In fact, this month I will be doing the opposite of many investors: I will be looking for oversold bargains to add to my portfolio. This way, I will have the opportunity to make bigger capital gains by buying at even lower prices than I would otherwise expect thanks to September's market anomaly.
A top quality purchase
One stock I'm already looking at today is Hochschild Mining (LSE: HOC).
The precious metals miner has had a poor start to September and now looks like it might be too cheap to pass up. It trades on a forward price-to-earnings (P/E) ratio of 8.2 times.
However, Hochschild's decline is not primarily due to this month's historic cooling. It is more likely to reflect a drop in gold and silver prices as the US dollar has appreciated. A rising dollar makes it less profitable to buy and hold dollar-denominated assets.
Mining companies are naturally vulnerable to volatility in commodity markets.
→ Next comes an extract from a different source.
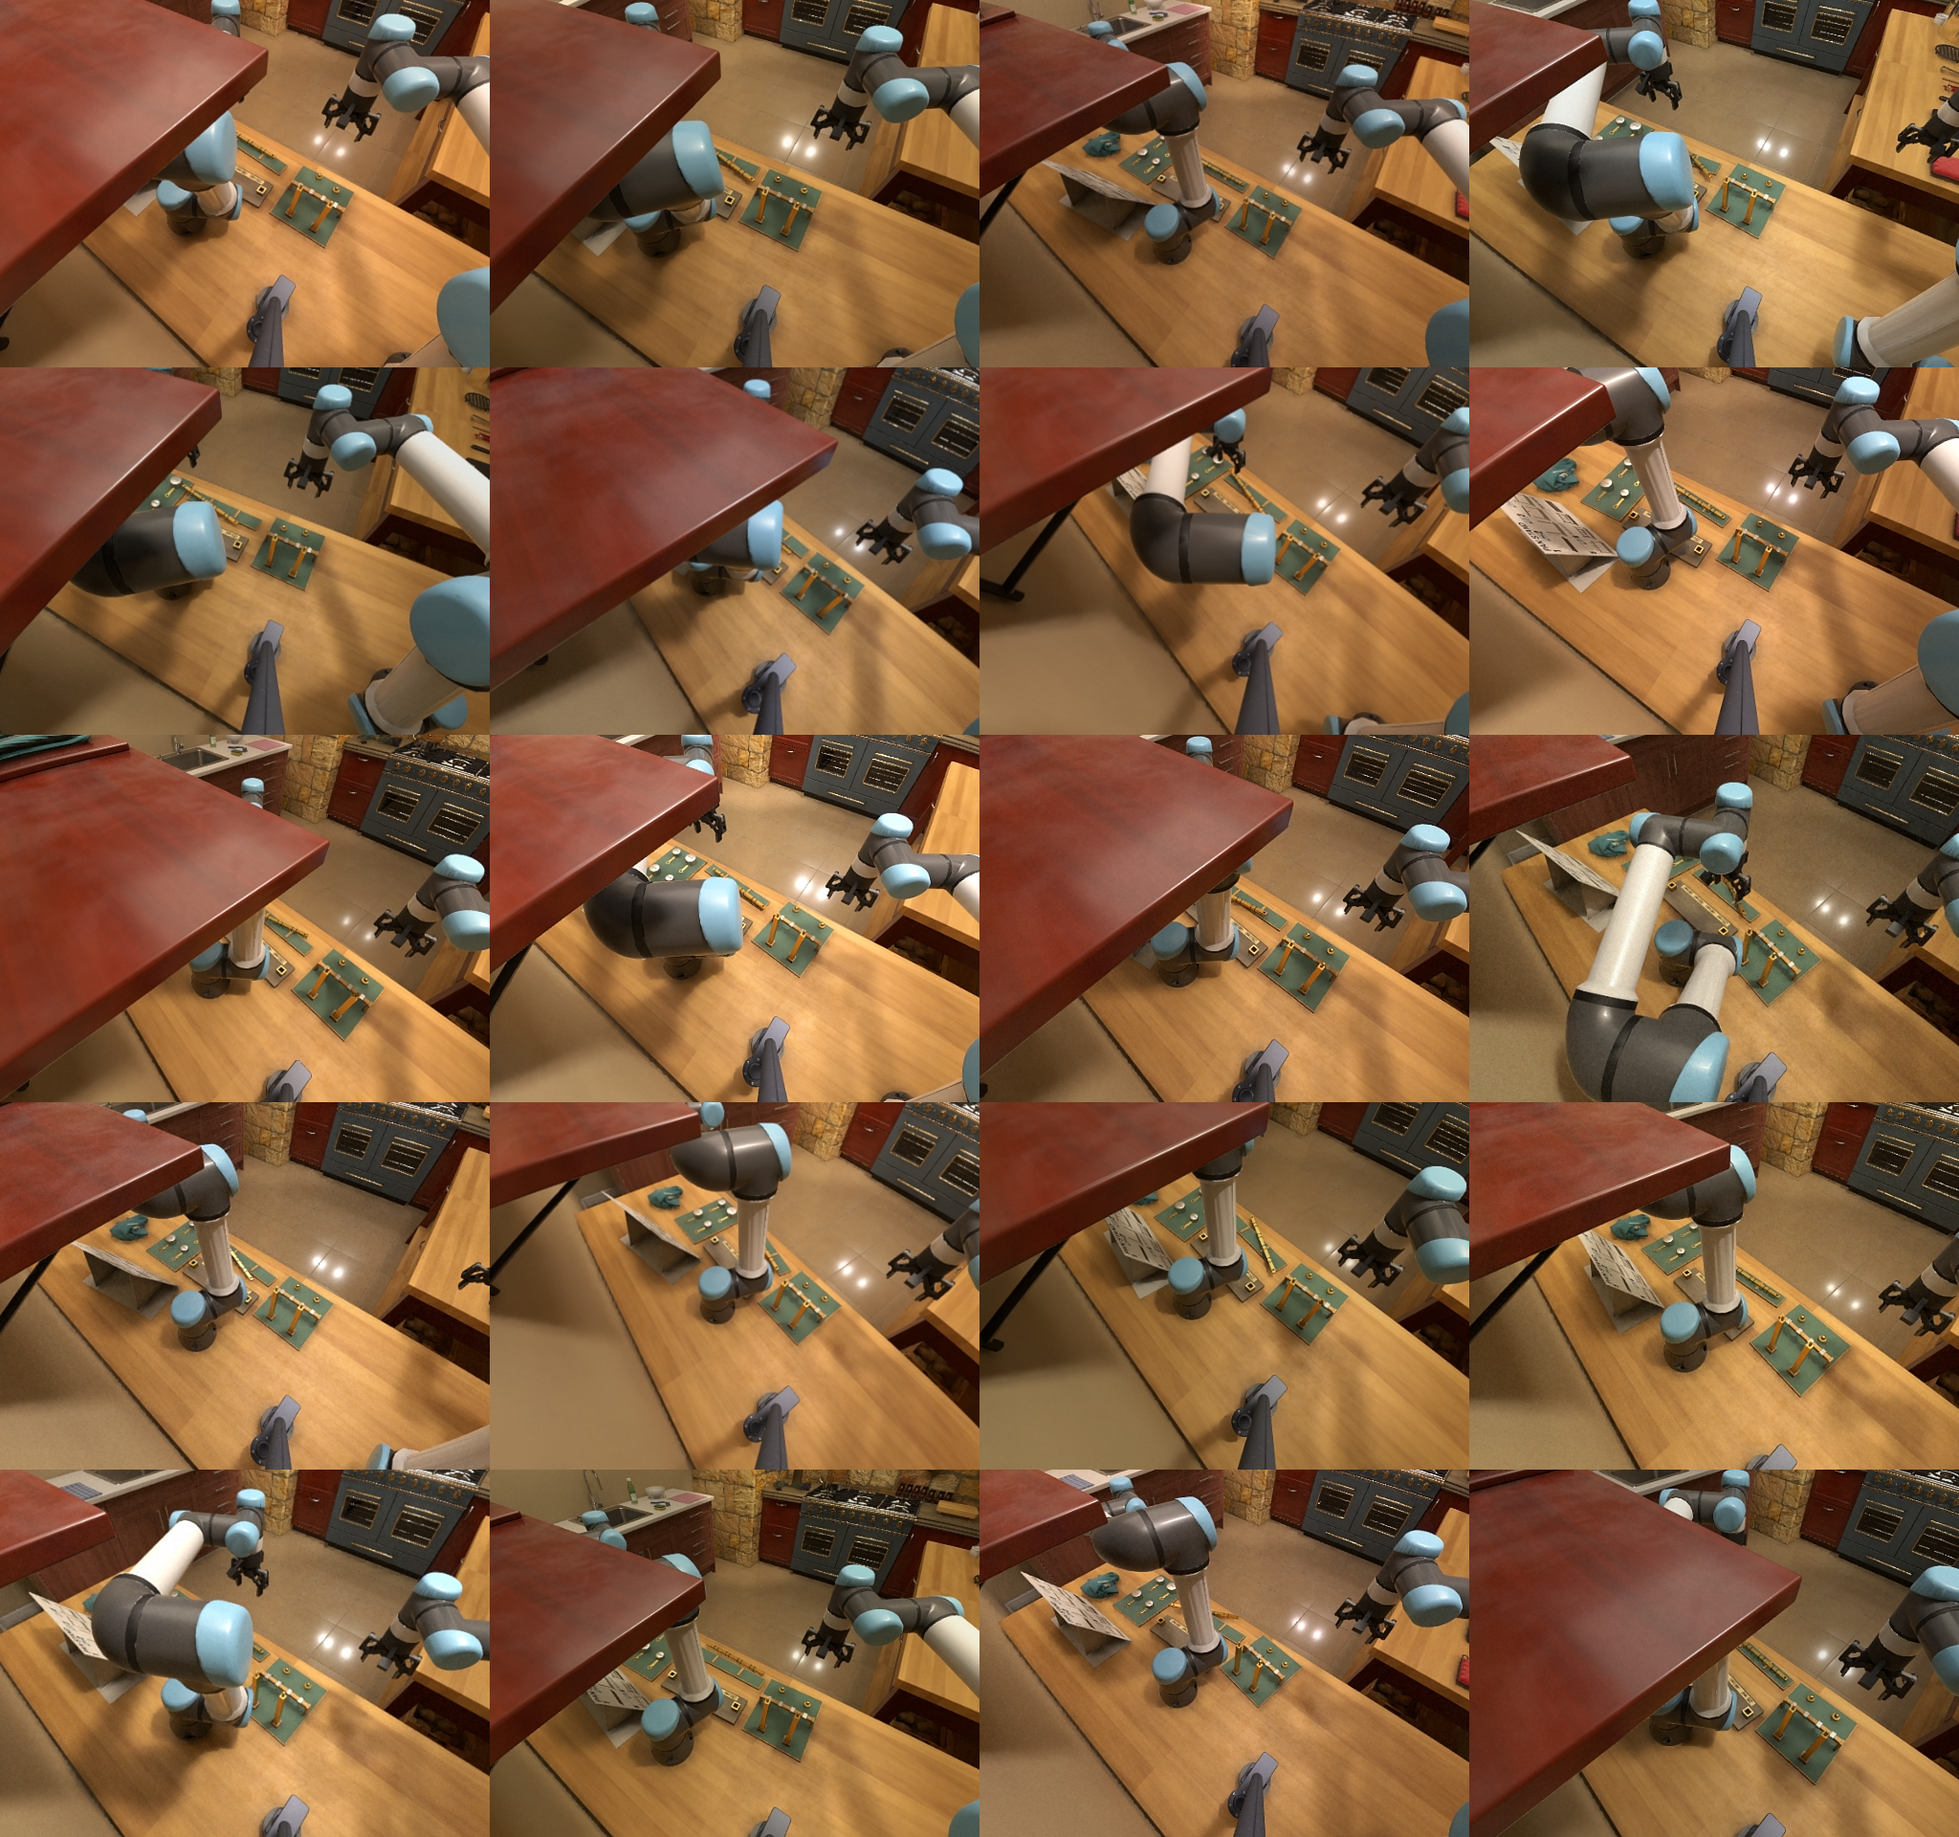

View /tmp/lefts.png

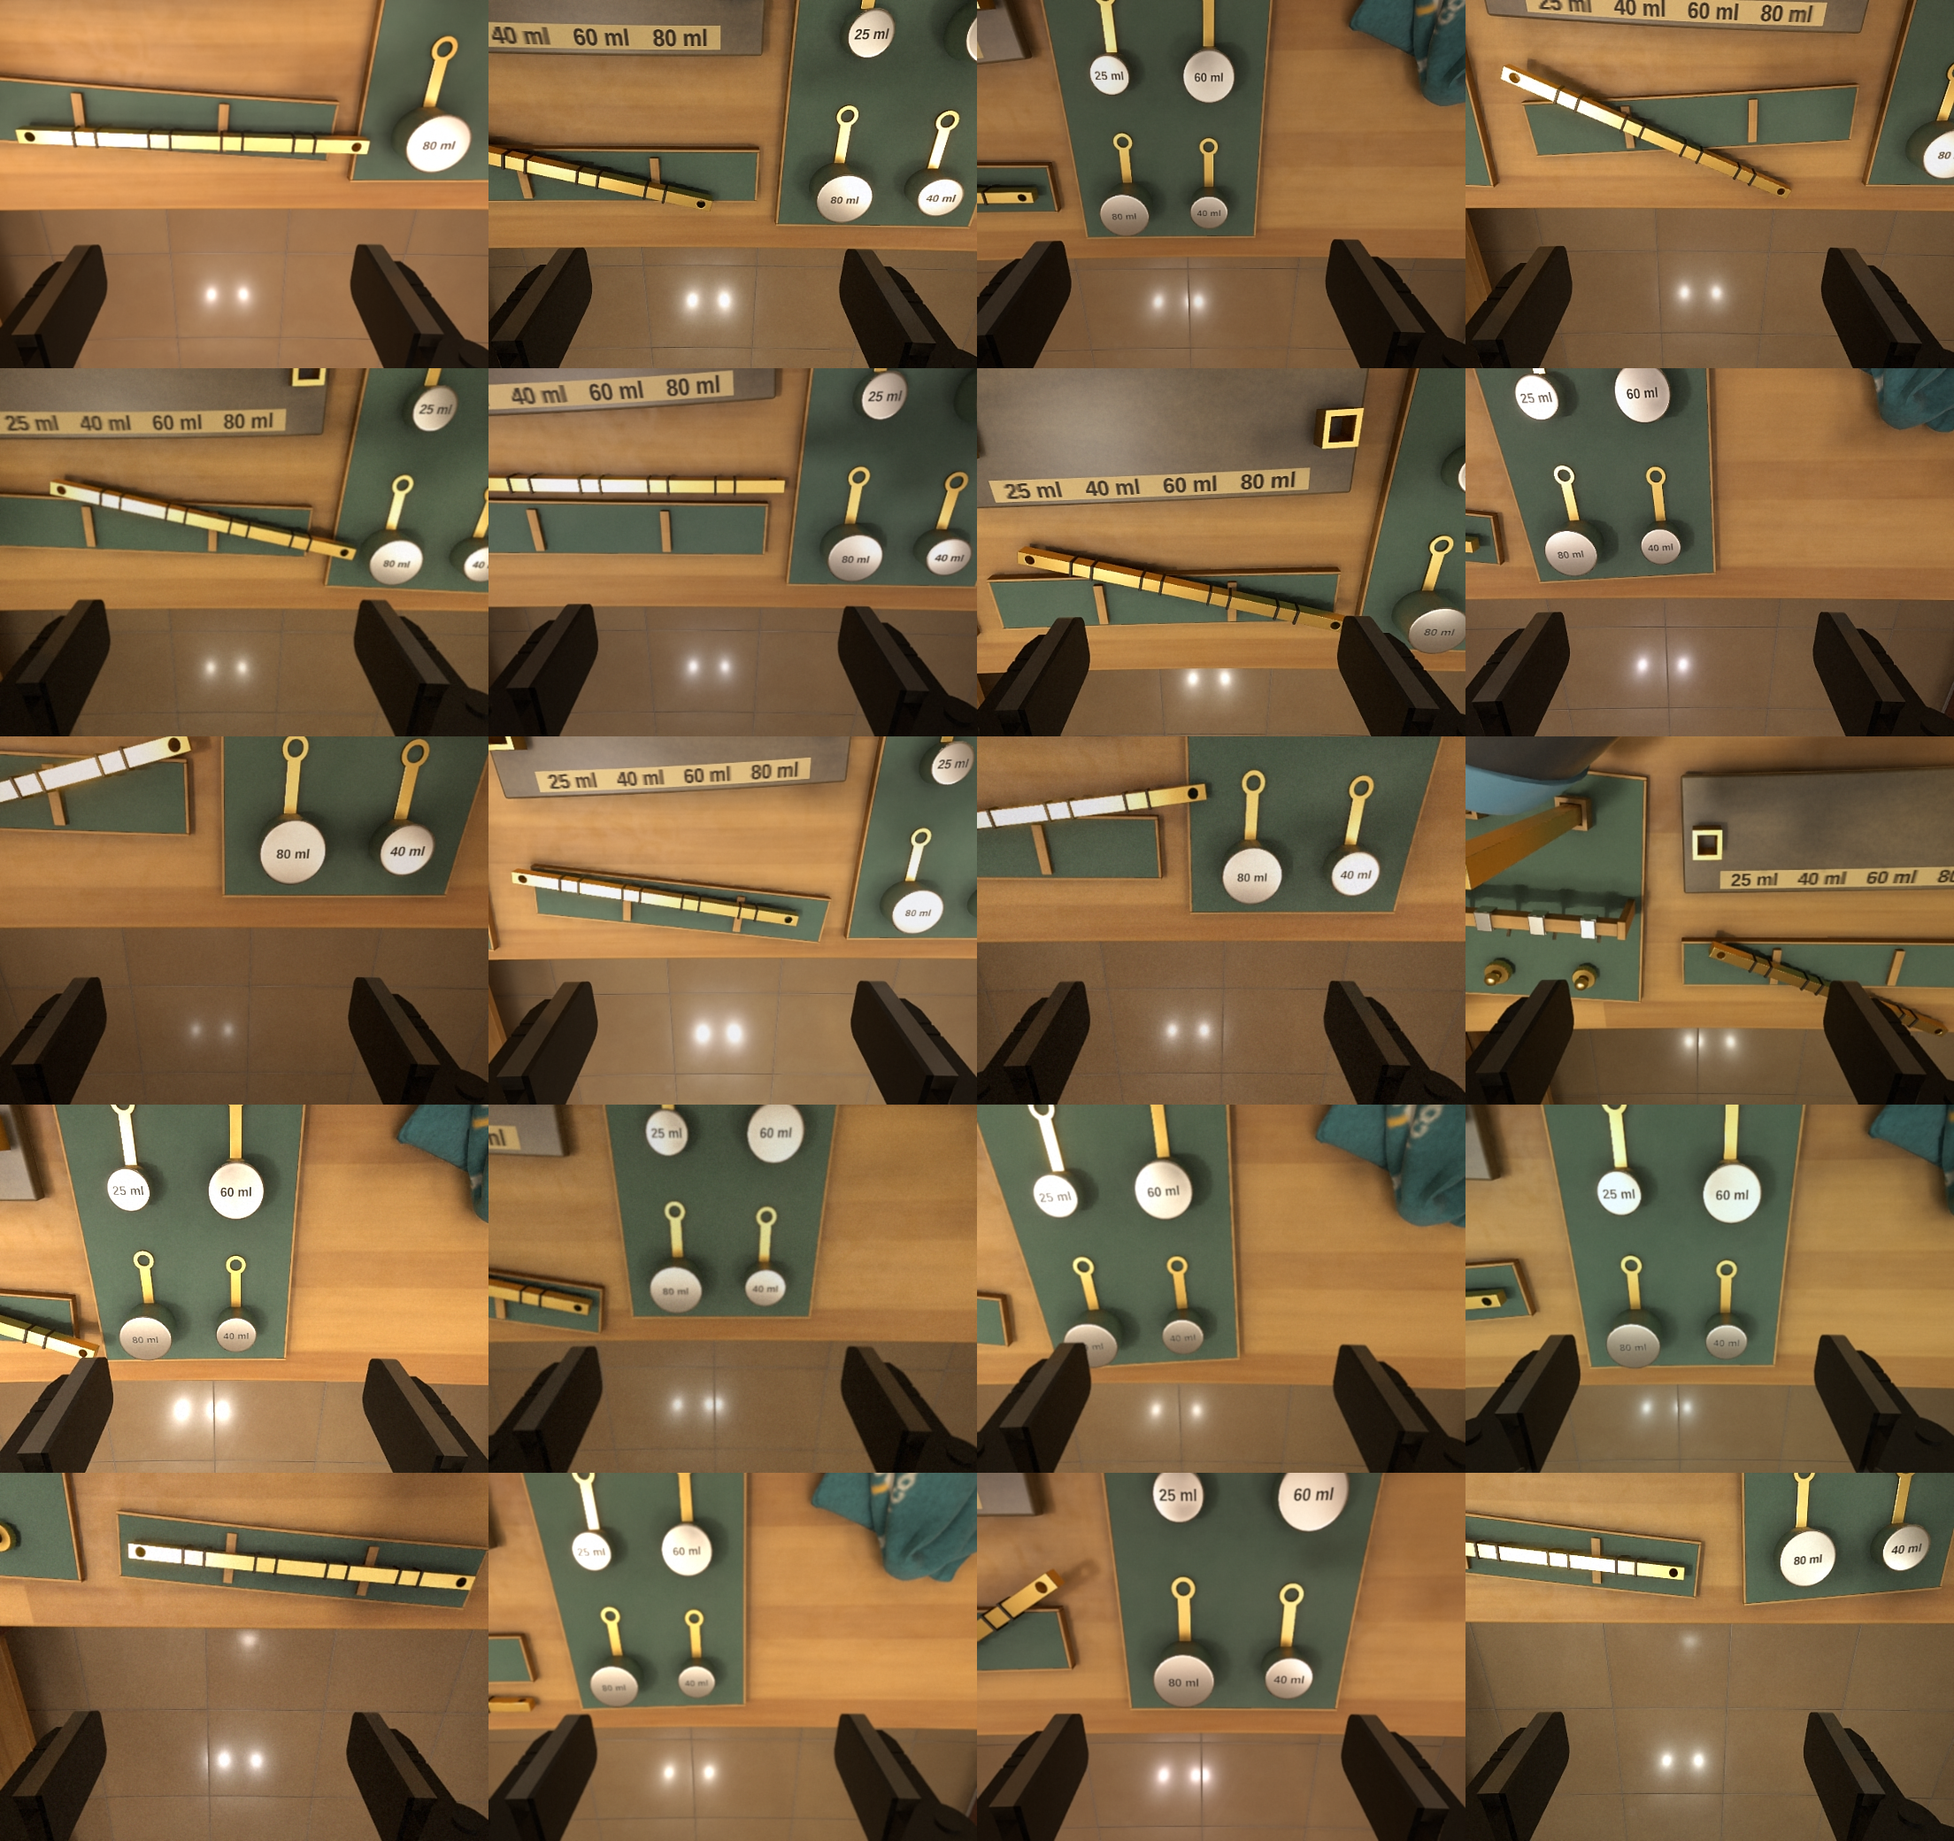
However, the good news for gold producers is that the yellow metal could recover strongly in the coming weeks and months.
Prices hit new record highs above $2,500 an ounce last month, driven by concerns about economic growth, conflicts in Europe and the Middle East and expectations of higher inflation as central banks cut rates.
Therefore, I would expect Hochschild shares to also recover as metal prices improve. However, I would not buy the miner simply to cash in on this. I think it could be an excellent stock to hold for the long term to manage risk in my portfolio.
And at current prices, it could be a very profitable way to do so.